Saturday, May 17, 2008

Another way of looking at it...
They say a picture's worth a thousand words, after all...
- it would follow that a good song is worth a thousand pictures? Perhaps. So I've got a song for you all to hear, by Phil Ochs (prounounced "oaks"). Phil Who?, you ask? For those of you who may not know, he was one of the most, if not the most, politically-oriented singer/songwriters of the '60s. He never achieved mass popularity, and according to his biography, he never lived like a star. Yet he recorded for such huge labels as Elektra and A&M records back in the day. He was on the protest lines, the disastrous 1968 Democratic National Convention in Chicago; he sang for West Virginia coal miners; he was part of the folk-environment that generated in New York City in the '60s, and was a contemporary of Bob Dylan, Peter-Paul & Mary, Tom Paxton, and others.
He was about as patriotic as anyone's ever been; some might say that being so politically-oriented fenced him in; as Bob Dylan's music grew ever more advanced and obliquely lyrical in nature, Phil remained politically focused, although his later albums, recorded in the late '60s and early '70s show his lyrics focusing more on his own personal outlook, emotions and feelings. Phil wrestled with the throes of schizophrenia, adopting an alter-ego by the name of "John Train"; whereas Phil was intellectual, committed and concerned, when he became John Train, he was abusive, arrogant and self-destructive. From what I've read, once the ghost of Train had passed, Phil felt that he'd pushed everyone too far and basically lost himself. He committed suicide in 1976...ironic, since that was our nation's Bicentennial year; you'd've thought Phil would have wanted to be around for the July 4th holiday that year.
The song I'm about to share with you is from his mid-60's album, "Phil Ochs In Concert", which features some of the most scathing ever between-song commentary. One song immediately captured my attention, although I wondered exactly what it was about. It's called "Love Me, I'm A Liberal", and of course, it's sarcastic. I wondered why, though...wasn't being a "Liberal" supposed to be a good thing, as opposed to the oppressive ways of conservatism and surreptitious political dealings in closed smoky rooms behind locked doors? It's been written that one of Phil's strong points was pointing out contradictions among his own contemporaries in order to make them see themselves anew and perhaps become truer to the cause. That's the impression I gathered, anyway. And so I believe this song is about Liberals who say they're True To The Cause, but when all is said and done, they're just like everybody else, really. So here it is...Phil Ochs, "Love Me, I'm A Liberal".

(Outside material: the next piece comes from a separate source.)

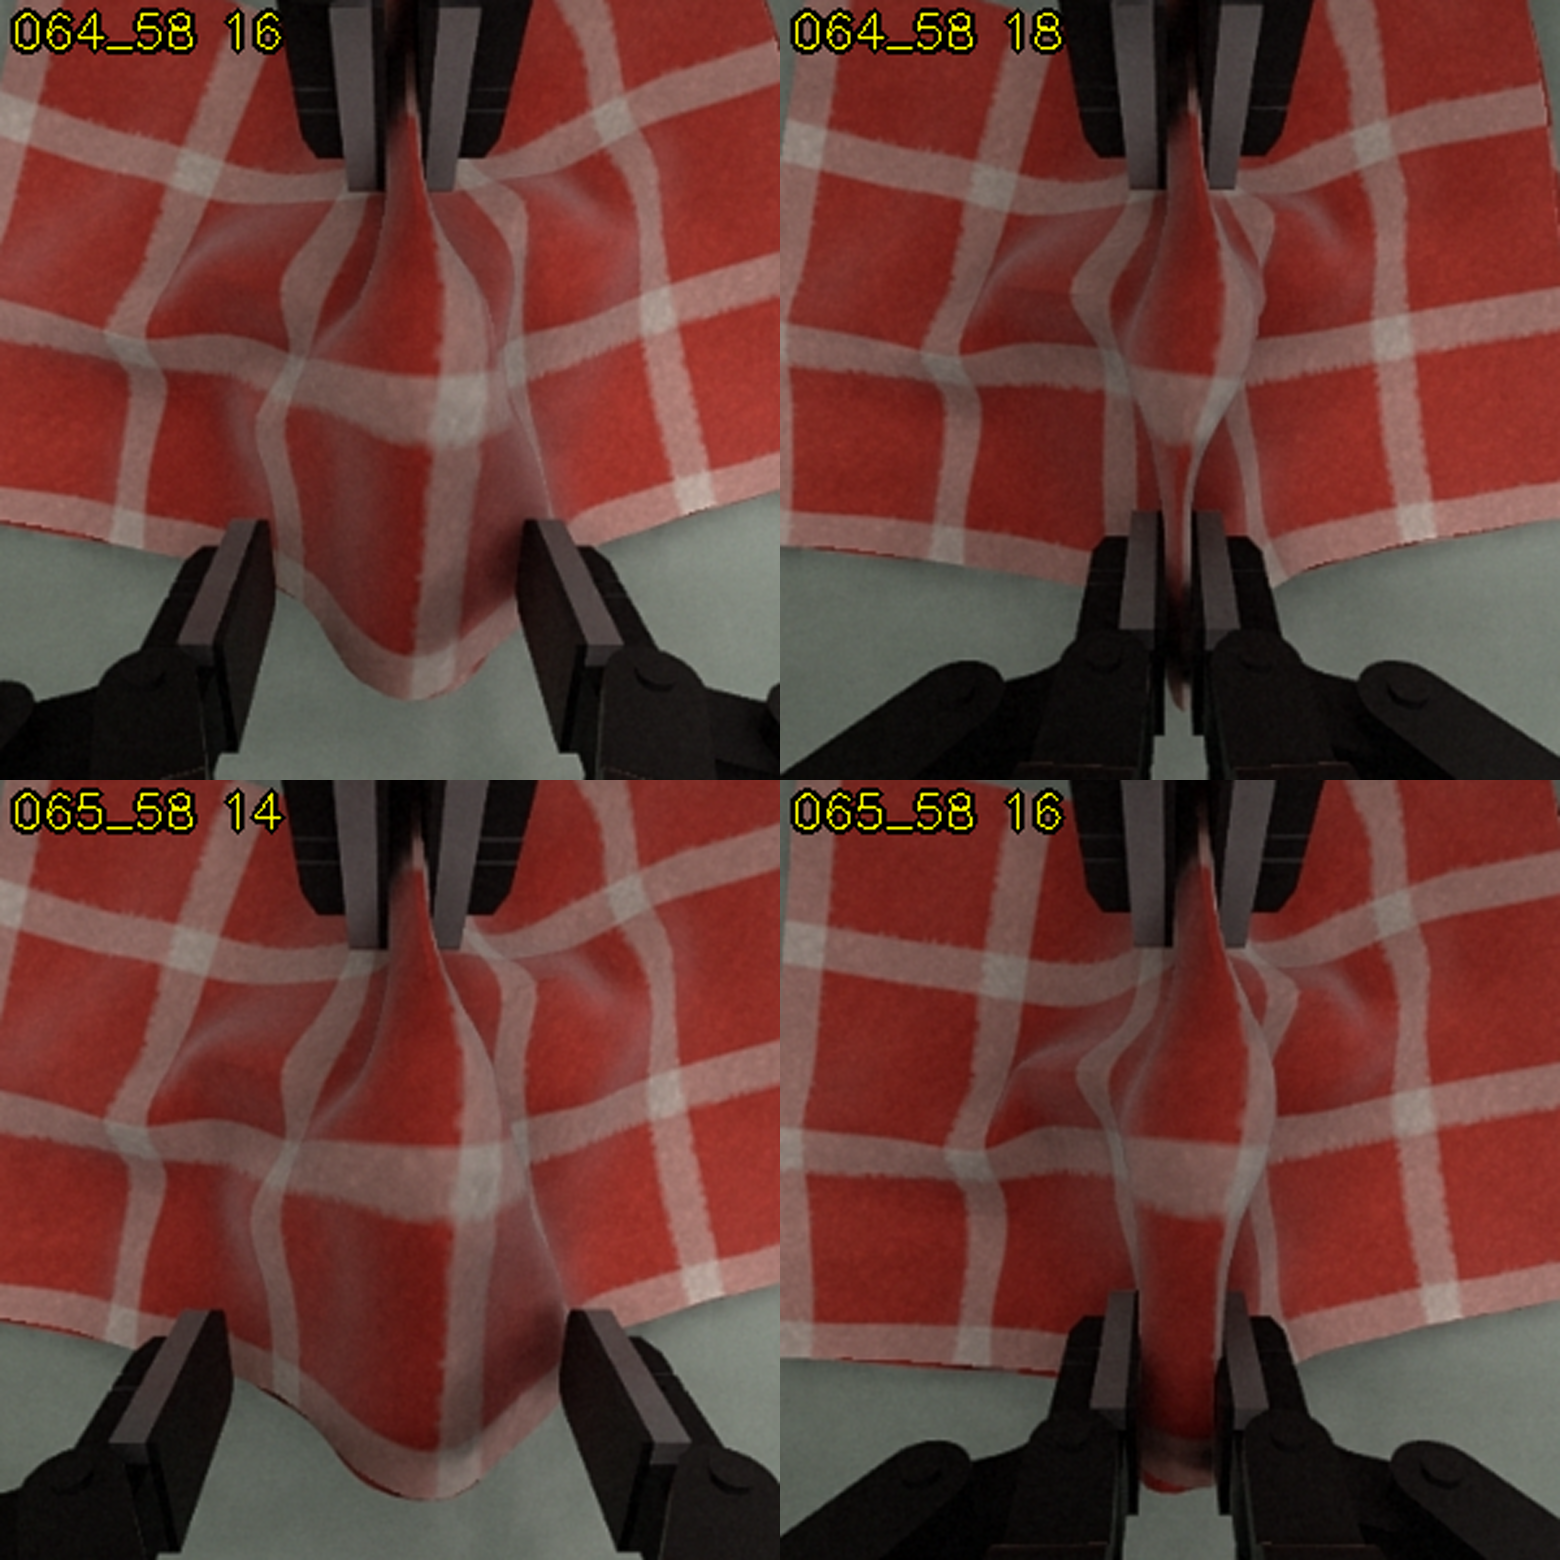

After seeing this YouTube video, I thought, "well, maybe I'm getting the point after all...THIS is what he meant so long ago." All of a sudden the lyrical point achieves clarity for us when applied to Images of This Current Time. Republicans or Democrats? Who is who? And how much do they resemble each other? And who's telling us the truth? Who's lying? And who's trying to manipulate us the most? Too bad Phil's not around...he'd have a field day, feeding on the bumbling fools who make up the Bush administration. EITHER Bush administration...take your pick. It just all goes to show that "intelligence" and "common sense" are two entirely different entities.

Philip David Ochs, 1940-1976.

If you'd like to find out more about Phil Ochs, may I suggest his biography, "Death Of A Rebel", written by his good friend Marc Eliot. Although Phil made his mark in the '60s, I didn't find out about him 'til the 1980's, when I read it. That led me to seek out his music. Intelligent and committed, and rewarding. And we sure need him nowadays, don't we?